W zeszłym tygodniu BMW wygrało dwie nagrody w plebiscycie niemieckiej złotej kierownicy, a jedna z nich trafiła do samochodu z silnikiem Diesla. Teraz szef bawarskiej firmy, Oliver Zipse, udzielił obszernego wywiadu portalowi Auto Bild, w którym nie ukrywał, iż przyszłość nie może być wyłącznie elektryczna. „Samochód elektryczny nie jest rozwiązaniem dla wszyskich, Diesel może być najlepszy” – powiedział.
Diesel BMW wciąż na topie
Wśród szefów największych europejskich (ale i światowych) producentów, często widzimy dziś bardzo jasny, wyraźny kierunek – elektromobilność. Bez większych problemów spełniają oni życzenia polityków, jakkolwiek absurdalne by one nie były. Szef BMW, Oliver Zipse, wydaje się twardo stąpać po ziemi, zyskując miano być może ostatniego prawdziwego biznesmena wśród szefów dużych koncernów. Co najważniejsze, Niemcy wciąż wierzą w silniki wysokoprężne.
Wiara w Diesla nie jest bezpodstawna. Zaledwie w zeszłym tygodniu najnowsze BMW 540D XDrive Touring otrzymało nagrodę w plebiscycie niemieckiej złotej kierowcy. Jury ekspertów pochwaliło wydajność, a także dynamikę jazdy.
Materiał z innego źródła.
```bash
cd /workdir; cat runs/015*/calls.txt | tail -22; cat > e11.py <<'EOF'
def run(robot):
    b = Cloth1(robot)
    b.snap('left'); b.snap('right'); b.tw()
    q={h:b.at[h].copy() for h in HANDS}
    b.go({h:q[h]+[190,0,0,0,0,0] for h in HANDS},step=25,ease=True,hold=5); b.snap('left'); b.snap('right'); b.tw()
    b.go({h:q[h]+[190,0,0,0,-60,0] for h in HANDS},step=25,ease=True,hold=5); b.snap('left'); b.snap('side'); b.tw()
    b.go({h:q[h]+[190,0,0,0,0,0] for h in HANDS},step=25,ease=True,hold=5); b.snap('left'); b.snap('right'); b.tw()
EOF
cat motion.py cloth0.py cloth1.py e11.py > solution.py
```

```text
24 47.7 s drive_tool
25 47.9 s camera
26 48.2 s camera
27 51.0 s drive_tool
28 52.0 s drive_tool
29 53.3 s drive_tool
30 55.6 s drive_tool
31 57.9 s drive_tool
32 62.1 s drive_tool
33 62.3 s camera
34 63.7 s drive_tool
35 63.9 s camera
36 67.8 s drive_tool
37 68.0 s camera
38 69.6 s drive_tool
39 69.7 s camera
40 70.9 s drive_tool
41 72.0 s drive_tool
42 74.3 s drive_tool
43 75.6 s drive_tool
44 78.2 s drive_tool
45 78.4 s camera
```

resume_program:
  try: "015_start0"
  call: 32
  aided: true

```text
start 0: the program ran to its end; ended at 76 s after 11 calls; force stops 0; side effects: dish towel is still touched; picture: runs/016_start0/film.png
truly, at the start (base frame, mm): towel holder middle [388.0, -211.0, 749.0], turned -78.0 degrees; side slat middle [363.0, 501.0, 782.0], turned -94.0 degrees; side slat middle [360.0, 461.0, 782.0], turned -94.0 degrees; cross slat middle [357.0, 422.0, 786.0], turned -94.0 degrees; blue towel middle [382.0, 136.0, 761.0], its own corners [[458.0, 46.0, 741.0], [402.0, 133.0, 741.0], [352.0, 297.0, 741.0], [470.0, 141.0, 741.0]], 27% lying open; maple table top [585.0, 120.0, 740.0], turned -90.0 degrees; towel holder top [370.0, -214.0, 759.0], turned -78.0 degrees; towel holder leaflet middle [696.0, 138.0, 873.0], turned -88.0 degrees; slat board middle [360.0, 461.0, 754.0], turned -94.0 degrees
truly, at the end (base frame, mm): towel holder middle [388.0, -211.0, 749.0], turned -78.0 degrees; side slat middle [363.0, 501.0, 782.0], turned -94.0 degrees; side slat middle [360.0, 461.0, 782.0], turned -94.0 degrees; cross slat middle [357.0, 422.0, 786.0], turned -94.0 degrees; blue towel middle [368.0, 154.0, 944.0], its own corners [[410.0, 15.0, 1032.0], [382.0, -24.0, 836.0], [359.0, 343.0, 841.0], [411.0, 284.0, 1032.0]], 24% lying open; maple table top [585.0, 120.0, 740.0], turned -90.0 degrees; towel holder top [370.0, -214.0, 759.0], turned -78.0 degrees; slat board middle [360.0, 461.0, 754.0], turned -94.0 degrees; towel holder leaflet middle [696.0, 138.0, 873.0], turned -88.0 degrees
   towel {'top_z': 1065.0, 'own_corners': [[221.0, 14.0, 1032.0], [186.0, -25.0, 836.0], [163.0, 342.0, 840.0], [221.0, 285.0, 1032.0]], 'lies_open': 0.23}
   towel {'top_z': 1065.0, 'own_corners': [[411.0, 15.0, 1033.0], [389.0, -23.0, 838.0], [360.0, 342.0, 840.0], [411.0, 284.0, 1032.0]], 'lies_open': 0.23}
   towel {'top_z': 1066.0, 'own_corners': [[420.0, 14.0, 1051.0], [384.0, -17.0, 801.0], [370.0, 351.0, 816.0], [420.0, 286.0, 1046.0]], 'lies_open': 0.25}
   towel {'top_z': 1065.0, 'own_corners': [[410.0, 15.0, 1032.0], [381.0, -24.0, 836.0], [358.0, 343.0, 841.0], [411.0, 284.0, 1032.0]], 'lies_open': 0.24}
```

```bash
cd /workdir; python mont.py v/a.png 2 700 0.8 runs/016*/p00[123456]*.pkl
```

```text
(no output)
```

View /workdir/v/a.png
Nic dziwnego, bowiem 3-litrowa jednostka wysokoprężna niemieckiego producenta zdaje się być jedną z lepszych w ogóle na rynku.
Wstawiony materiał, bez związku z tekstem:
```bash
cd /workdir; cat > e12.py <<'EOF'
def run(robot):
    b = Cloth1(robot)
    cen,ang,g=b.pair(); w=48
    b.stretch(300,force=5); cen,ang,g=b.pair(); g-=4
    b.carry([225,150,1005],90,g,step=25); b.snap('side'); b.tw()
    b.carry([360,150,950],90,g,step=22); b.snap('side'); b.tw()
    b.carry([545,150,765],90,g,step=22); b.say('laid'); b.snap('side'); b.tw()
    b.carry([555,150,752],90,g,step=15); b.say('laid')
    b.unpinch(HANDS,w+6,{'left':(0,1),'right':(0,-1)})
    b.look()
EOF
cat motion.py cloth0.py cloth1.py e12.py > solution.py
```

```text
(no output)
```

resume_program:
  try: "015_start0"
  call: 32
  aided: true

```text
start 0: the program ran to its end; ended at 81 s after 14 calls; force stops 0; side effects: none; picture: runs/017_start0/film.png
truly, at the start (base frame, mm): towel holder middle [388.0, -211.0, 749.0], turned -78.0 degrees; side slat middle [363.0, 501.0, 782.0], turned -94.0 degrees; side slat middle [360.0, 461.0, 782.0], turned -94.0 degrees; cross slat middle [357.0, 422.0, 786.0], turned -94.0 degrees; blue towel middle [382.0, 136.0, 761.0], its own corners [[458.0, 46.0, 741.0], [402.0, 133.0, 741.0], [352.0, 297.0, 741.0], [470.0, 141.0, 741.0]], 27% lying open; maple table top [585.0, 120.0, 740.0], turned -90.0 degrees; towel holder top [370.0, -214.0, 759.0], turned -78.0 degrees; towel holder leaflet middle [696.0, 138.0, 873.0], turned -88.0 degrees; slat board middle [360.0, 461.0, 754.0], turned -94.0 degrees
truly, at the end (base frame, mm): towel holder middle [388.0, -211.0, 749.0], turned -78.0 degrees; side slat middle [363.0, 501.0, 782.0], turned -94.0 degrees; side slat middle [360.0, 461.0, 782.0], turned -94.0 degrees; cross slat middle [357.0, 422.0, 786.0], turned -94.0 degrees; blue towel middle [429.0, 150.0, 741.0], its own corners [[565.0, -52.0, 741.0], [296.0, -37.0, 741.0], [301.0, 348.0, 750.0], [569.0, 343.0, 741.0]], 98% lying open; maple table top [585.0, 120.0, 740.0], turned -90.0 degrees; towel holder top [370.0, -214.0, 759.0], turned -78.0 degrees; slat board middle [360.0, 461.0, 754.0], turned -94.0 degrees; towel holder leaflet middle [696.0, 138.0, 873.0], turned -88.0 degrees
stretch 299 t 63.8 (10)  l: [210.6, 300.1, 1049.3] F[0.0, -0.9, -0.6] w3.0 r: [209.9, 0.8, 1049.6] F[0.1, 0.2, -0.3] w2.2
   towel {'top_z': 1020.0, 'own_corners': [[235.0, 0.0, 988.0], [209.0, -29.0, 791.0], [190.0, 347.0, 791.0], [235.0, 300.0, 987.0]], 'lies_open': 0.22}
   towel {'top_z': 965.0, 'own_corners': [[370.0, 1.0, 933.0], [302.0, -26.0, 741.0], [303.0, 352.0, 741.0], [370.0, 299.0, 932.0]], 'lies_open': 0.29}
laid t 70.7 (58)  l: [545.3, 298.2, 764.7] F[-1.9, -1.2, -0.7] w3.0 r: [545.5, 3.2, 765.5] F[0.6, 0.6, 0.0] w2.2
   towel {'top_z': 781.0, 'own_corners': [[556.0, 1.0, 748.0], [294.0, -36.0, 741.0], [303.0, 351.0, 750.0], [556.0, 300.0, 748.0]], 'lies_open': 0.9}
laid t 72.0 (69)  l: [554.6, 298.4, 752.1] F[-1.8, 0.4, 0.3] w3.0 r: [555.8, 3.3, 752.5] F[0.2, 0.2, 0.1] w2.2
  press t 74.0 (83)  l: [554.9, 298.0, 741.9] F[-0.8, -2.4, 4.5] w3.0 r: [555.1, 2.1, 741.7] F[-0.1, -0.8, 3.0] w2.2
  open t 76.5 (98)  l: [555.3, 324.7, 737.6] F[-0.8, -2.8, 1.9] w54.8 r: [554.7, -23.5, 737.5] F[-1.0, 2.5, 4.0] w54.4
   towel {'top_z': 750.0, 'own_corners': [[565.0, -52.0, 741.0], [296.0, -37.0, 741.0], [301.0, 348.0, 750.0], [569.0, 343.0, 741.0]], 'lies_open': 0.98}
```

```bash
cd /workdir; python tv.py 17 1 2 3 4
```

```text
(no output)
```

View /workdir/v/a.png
Zipse w rozmowie z niemieckim portalem Auto Bild przyznał, iż kluczem do sukcesu BMW pozostaje różnorodność: – Właśnie dlatego nasza oferta jest tak różnorodna, jak nasi klienci są zróżnicowani. Dla nas nie ma różnicy między pozornie starym i pozornie nowym światem. Każdy klient otrzyma najnowszą technologię w swoim samochodzie, niezależnie od wybranego napędu.
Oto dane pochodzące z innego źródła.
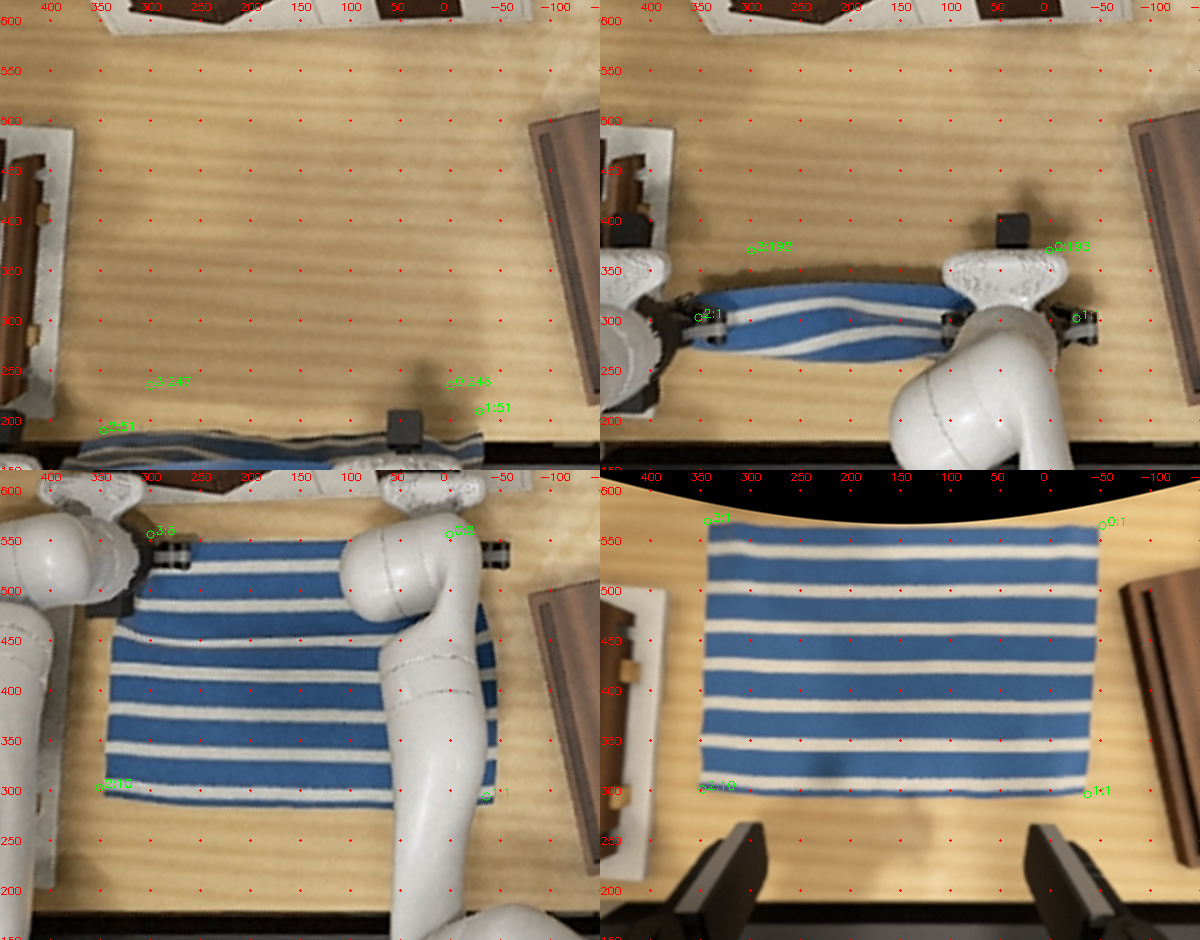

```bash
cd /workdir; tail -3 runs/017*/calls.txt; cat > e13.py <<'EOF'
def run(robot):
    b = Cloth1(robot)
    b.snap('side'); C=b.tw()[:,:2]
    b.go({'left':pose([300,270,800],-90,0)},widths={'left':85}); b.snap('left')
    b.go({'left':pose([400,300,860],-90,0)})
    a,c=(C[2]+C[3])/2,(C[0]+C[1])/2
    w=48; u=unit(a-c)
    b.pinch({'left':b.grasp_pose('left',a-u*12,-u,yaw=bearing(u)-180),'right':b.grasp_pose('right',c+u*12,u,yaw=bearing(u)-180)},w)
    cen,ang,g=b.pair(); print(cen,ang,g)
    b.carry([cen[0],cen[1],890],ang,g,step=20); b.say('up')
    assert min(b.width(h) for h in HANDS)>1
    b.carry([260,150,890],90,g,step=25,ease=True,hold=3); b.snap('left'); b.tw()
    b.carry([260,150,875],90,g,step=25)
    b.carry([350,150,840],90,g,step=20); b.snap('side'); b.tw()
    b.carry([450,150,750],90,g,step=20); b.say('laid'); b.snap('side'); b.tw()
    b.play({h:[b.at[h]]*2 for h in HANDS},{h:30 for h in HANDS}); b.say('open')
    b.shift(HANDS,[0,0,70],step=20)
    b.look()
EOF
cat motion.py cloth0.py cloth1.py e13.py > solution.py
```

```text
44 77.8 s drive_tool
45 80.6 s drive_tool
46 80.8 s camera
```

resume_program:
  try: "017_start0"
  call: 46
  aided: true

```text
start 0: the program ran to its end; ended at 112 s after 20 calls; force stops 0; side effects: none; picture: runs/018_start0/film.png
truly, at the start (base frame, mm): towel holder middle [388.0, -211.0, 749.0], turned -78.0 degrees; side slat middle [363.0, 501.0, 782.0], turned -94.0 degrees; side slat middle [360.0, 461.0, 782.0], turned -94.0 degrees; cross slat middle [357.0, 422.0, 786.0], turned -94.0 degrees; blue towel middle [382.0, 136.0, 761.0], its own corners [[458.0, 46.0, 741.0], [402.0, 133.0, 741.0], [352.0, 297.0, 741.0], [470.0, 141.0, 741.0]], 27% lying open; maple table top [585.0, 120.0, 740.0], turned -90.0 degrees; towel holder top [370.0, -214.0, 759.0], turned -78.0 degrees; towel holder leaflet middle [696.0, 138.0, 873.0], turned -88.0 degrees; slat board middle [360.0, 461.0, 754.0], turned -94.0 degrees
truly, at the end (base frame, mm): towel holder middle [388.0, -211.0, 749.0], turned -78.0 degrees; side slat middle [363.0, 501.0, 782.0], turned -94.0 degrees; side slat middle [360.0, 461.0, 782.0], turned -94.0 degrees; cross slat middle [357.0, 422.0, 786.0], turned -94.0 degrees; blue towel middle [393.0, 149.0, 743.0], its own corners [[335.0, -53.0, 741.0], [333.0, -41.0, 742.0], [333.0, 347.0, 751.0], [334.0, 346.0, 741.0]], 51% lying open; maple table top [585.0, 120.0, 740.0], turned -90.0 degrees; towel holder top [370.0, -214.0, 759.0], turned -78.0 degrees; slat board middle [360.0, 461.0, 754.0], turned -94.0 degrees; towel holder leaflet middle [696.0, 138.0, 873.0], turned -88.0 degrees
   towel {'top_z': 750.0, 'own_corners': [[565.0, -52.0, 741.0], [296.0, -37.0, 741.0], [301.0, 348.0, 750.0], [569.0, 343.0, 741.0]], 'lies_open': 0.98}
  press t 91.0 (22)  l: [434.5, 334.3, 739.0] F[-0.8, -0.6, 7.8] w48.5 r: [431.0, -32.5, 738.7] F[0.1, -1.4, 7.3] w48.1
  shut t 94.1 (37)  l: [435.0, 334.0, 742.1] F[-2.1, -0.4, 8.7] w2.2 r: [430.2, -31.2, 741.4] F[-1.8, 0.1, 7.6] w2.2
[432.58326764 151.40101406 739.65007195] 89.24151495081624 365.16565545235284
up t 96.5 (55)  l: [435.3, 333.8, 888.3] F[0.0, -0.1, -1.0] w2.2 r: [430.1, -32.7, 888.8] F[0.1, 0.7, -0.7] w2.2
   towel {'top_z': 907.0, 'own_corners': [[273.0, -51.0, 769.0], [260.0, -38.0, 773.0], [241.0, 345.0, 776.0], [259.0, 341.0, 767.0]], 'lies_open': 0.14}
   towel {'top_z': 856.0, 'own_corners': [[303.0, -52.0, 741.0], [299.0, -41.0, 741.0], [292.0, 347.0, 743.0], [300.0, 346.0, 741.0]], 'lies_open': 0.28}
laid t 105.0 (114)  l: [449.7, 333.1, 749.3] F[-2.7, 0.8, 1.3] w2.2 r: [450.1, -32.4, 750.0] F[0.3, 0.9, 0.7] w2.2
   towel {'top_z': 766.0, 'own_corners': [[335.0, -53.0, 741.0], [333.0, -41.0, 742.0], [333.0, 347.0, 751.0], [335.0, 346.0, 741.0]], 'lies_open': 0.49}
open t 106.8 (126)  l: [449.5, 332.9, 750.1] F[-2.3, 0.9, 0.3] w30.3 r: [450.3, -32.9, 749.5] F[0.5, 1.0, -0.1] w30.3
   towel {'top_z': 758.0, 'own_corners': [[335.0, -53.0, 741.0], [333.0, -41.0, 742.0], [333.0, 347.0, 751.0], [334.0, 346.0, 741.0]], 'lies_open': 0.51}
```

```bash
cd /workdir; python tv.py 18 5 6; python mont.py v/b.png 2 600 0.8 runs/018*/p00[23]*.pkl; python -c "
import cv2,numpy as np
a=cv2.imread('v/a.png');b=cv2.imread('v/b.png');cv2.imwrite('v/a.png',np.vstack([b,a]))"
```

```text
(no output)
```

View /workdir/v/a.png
Niemcy stawiają na paliwo syntetyczne
Szef BMW zwraca uwagę, iż dzięki takiemu podejściu nowe samochody będą bardziej zrównoważone dla środowiska. Nie możemy zapominać, iż w Europie flota 250 milionów samochodów nie zniknie z dnia na dzień. Dlatego Niemcy są dużym zwolennikiem paliw syntetycznych. Co ważne, ich silniki benzynowe już od dawna są w stanie jeździć na 25-procentowym roztworze paliwa z biokomponentami.
Oliver Zipse, szef BMW: – Postępy w napędzie elektrycznym nie oznaczają automatycznie, iż samochód elektryczny jest najlepszym rozwiązaniem dla wszystkich. Niektórzy nasi klienci często ciągną ciężkie przyczepy, w niektórych obszarach wciąż jest niewystarczająca infrastruktura. W takim przypadku nowoczesny Diesel może być najlepszym wyborem.
Oczywiście, producent nie zapomina o elektromobilności. Przede wszystkim, Niemcy są tutaj całkiem skuteczni. Dostarczyli już swoim klientom ponad 2,5 miliona samochodów z hybrydowym napędem lub czysto elektrycznym. Nie wszystko dla BMW rysuje się jednak w różowych barwach, głównie za sprawą wysokich ceł nałożonych przez Unię Europejską.
Oliver Zipse: – To absurdalne. Politycy domagają się, aby producenci produkowali tanie samochody elektryczne, aby klienci mieli do nich łatwiejszy dostęp. A następnie Komisja Europejska decyduje się sztucznie zwiększać ich cenę. Jednocześnie ryzykują wojnę handlową, która będzie miała tylko przegranych. Ostatnią szansą jest to, iż UE i Chiny będą kontynuować negocjacje i znajdą realne rozwiązanie tak szybko, jak to tylko możliwe.